Ken Natton said:
I’m not entirely sure what the point you are making to me is, nismaratwork. But I suppose it does nicely bring us back, not just to the subject of this thread, but to the specific case to which it referred. Believe me, I quite understand the feelings about this case that probably underpinned Evo’s decision to start the thread. To me, the key feature of this case is not so much the certainty of guilt, but that these individuals were so far beyond the bounds of acceptable behaviour. I do not really know a great deal about each of the individuals involved but it seems that there were differing levels of involvement in all that occurred. Some of the individuals involved, such as the one identified as the ring leader, were probably already unreformable. Other individuals might have been reformable before these events, but having participated in them, crossed a line from which they cannot be brought back. Either way, I accept that the law abiding majority must be protected from these individuals. I would not want anyone dear to me to be at risk from them any more than anyone else would.
So it is clear that they do have to be removed from ordinary society. There comes then the question of lifelong incarceration or capital punishment. I understand the argument that suggests that the former might actually be crueller than the latter. Can I conceive of a situation where capital punishment could be carried out without detriment to the credibility of the criminal justice system’s claim to dispassion? I’m not sure. I am more strongly sure that the use of capital punishment as expression of broader public opinion in line with the kind of thing expressed on this thread by DanP would be highly unlikely to produce a safer society.
I think DanP represents a broad swath of US view of retribution as an element of incarceration. We've been decades into sherrifs, DA's, and other politicians running a "tough on crime
tough on criminals " platform. The notion of rehabilitation has been lost in the static of what is a crime that is NOT the most common: murder.
I understand why DanP feels the way he does, although personally I disagree for practical reasons, in the current state of US justice there ARE people too dangerous to be alive, even in a prison like Pelican Bay. If a gang leader can order deaths from a prison cell, that person needs a new level of incarceration, or needs to be killed. It's true that if the system were reworked from the ground up this would be a rare thing, but the system we have shows no signs of positive change.
As a country, we seem to be hell-bent on conflating the notion of accountability with retributive punishment. The whole point, in my view, of prison is twofold:
First, you curtail the freedoms of the prisoner, which in and of itself is a punishment, and while doing so you rehabilitate them.
Second, in those cases where you have a serial rapist, killer, or other recidivist criminal (where drugs are NOT the root cause), you protect society by sequestering them from the general population.
Now, you just have the "Nancy Grace" view that prison is just a place to throw the "bad seeds" until they magically change of their own accord, or just eat their punishment. What a shock that a small-time thief learns to be tougher when tossed in a cage with killers and armed robbers in the mix...

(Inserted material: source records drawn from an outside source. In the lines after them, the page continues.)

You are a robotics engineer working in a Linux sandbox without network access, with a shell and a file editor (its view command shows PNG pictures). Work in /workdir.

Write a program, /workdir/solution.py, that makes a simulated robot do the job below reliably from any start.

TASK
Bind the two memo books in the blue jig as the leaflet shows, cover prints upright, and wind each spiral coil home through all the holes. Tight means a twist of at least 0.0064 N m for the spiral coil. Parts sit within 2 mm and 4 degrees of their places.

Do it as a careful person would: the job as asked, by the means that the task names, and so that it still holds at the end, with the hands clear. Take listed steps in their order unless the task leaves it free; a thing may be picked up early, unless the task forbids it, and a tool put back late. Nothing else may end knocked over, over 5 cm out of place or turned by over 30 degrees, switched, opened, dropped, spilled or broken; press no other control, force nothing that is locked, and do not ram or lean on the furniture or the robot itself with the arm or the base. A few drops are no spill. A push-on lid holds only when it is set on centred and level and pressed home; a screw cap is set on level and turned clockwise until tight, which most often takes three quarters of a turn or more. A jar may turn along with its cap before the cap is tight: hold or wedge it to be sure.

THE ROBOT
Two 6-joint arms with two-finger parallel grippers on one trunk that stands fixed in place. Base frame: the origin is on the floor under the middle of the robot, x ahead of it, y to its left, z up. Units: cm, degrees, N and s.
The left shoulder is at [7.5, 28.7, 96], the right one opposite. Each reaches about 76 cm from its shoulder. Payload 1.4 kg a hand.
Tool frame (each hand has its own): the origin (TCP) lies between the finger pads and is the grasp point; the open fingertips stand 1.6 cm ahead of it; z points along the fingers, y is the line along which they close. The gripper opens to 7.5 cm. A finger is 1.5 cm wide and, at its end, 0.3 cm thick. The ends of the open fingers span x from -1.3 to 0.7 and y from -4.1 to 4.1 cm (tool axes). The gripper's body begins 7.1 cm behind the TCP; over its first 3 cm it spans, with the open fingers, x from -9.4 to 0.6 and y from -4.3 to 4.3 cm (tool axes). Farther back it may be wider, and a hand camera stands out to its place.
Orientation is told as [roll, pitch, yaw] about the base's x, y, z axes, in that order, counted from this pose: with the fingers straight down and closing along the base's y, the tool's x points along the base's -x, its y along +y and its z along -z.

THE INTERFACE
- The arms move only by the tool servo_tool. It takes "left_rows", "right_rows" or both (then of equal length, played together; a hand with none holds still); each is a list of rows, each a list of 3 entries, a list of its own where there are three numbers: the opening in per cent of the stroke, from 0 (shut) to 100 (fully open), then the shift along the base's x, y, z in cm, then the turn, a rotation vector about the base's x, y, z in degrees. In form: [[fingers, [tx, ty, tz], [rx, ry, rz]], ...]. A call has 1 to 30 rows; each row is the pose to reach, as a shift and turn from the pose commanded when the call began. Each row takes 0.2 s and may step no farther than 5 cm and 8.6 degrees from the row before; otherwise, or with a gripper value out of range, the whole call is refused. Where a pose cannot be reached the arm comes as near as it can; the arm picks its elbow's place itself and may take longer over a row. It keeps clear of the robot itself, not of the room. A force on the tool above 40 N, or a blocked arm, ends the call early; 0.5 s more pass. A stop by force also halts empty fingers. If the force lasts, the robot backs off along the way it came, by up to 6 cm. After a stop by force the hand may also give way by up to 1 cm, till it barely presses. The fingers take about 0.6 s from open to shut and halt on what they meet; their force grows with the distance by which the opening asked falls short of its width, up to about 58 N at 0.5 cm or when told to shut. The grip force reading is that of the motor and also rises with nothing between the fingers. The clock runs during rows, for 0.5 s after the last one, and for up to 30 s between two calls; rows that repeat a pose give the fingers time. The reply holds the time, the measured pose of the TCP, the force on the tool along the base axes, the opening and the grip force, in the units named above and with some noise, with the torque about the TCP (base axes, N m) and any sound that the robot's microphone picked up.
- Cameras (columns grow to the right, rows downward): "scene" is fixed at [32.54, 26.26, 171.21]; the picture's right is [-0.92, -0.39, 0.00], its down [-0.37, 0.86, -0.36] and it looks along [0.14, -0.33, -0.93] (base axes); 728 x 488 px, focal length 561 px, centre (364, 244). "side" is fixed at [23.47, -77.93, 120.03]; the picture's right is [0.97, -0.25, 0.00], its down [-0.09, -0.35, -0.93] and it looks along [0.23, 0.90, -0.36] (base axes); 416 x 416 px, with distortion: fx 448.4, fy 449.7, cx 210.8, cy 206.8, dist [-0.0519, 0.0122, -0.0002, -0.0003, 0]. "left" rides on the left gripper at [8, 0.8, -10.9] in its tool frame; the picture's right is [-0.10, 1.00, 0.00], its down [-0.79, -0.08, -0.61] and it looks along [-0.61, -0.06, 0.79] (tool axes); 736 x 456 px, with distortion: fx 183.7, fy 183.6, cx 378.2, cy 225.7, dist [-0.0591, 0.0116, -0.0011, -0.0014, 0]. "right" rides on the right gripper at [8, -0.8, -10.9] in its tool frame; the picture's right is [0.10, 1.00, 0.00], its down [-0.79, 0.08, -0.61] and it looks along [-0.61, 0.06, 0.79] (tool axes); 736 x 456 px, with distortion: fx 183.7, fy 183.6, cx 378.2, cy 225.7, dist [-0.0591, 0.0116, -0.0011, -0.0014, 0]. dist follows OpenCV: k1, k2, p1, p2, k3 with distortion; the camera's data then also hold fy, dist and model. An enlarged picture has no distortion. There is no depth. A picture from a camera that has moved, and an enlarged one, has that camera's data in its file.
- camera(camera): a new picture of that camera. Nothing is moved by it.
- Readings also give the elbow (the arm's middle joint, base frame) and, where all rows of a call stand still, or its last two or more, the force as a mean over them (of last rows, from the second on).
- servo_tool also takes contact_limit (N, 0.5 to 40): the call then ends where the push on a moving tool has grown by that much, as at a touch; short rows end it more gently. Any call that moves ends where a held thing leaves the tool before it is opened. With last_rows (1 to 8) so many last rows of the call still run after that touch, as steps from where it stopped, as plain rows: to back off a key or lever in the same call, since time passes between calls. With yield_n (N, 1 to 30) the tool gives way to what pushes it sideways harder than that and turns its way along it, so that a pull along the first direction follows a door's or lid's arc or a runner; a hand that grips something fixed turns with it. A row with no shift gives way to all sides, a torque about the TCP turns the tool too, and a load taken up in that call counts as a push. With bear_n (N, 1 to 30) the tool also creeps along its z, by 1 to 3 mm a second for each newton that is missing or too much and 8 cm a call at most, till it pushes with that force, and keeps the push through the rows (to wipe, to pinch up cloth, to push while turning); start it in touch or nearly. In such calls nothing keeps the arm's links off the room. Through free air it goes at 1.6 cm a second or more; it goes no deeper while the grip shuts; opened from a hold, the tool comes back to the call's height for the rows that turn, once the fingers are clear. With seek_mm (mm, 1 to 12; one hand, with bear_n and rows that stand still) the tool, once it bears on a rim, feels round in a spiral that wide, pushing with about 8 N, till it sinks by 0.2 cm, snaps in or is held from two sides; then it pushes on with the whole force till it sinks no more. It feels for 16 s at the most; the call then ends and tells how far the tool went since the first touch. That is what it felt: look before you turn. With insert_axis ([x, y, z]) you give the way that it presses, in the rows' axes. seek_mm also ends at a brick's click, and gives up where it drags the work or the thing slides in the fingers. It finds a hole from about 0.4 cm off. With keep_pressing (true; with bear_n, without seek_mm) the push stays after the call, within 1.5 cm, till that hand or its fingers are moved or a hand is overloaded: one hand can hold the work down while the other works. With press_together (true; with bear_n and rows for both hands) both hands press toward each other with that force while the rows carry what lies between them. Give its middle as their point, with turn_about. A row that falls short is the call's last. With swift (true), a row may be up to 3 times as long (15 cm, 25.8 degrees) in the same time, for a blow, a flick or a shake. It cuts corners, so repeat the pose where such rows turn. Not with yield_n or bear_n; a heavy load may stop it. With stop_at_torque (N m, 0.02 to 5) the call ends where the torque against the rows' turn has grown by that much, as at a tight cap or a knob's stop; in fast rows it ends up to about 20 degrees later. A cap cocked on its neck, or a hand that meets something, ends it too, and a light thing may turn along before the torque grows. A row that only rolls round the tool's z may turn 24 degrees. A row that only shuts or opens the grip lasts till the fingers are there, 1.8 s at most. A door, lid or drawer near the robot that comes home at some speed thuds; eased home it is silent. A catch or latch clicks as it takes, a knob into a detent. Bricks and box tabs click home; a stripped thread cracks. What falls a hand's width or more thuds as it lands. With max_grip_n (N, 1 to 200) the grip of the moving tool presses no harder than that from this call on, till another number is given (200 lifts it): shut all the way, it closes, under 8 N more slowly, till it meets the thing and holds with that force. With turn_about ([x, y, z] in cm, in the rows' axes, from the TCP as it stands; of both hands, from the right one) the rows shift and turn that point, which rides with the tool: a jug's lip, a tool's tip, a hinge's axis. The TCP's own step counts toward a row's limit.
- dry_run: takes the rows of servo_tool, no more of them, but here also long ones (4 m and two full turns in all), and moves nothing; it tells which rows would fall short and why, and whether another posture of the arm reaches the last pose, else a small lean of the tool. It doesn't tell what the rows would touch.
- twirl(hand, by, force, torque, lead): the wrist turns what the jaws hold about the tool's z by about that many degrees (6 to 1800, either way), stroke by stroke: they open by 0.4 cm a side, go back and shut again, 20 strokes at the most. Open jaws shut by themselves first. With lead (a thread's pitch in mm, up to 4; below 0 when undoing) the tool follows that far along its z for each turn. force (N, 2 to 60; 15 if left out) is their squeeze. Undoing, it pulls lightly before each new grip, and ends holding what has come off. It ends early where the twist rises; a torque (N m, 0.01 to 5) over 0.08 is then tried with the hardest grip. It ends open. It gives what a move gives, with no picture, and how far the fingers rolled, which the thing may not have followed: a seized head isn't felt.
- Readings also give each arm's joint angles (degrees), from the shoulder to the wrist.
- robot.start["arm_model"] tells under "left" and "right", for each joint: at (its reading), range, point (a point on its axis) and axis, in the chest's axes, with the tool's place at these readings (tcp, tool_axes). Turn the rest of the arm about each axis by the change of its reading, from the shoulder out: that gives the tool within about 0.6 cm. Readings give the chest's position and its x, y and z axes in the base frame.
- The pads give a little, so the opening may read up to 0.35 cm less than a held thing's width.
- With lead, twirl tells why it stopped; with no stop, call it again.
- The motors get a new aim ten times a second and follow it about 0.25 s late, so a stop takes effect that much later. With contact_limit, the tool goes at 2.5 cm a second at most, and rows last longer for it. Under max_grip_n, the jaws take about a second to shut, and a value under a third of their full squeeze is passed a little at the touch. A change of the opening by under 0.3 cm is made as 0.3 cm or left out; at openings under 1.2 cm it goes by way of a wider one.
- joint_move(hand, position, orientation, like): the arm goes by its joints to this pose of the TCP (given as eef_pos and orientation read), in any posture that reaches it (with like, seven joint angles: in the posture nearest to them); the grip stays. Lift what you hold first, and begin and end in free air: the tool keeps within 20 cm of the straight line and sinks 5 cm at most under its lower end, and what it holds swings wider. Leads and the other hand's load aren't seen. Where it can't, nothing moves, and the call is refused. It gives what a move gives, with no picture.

Here's where apeiron's points are most salient, but in the context of a healthy and functional system of public mental health, and drug treatment. Instead, we've gutted the former and declared war on the latter. You have someone like DanP who isn't a fool, and from what I can see isn't cruel either, but he resents even the clothing we pay for a criminal in a prison. Without a model to show him that this can be something other than a burden, should you or I be surprised when he sticks by his guns? After all, in the current system people are likely to do a lot of what he says they will, and keeping them in prison IS a waste of money in the absence of rehabilitation.
I don't know how we step out of this closed circuit and remove the passion from the discussion...
DanP: If someone commits an armed robbery, and kills someone in the process, they aren't necessarily (or even likely to be) a lost cause. Shouldn't we distinguish between sociopaths, and people who can be treated and rehabilitated? If someone takes a life, is it better to simply take their life, or work to make them someone who will spend the rest of their life trying to pay their debt to society?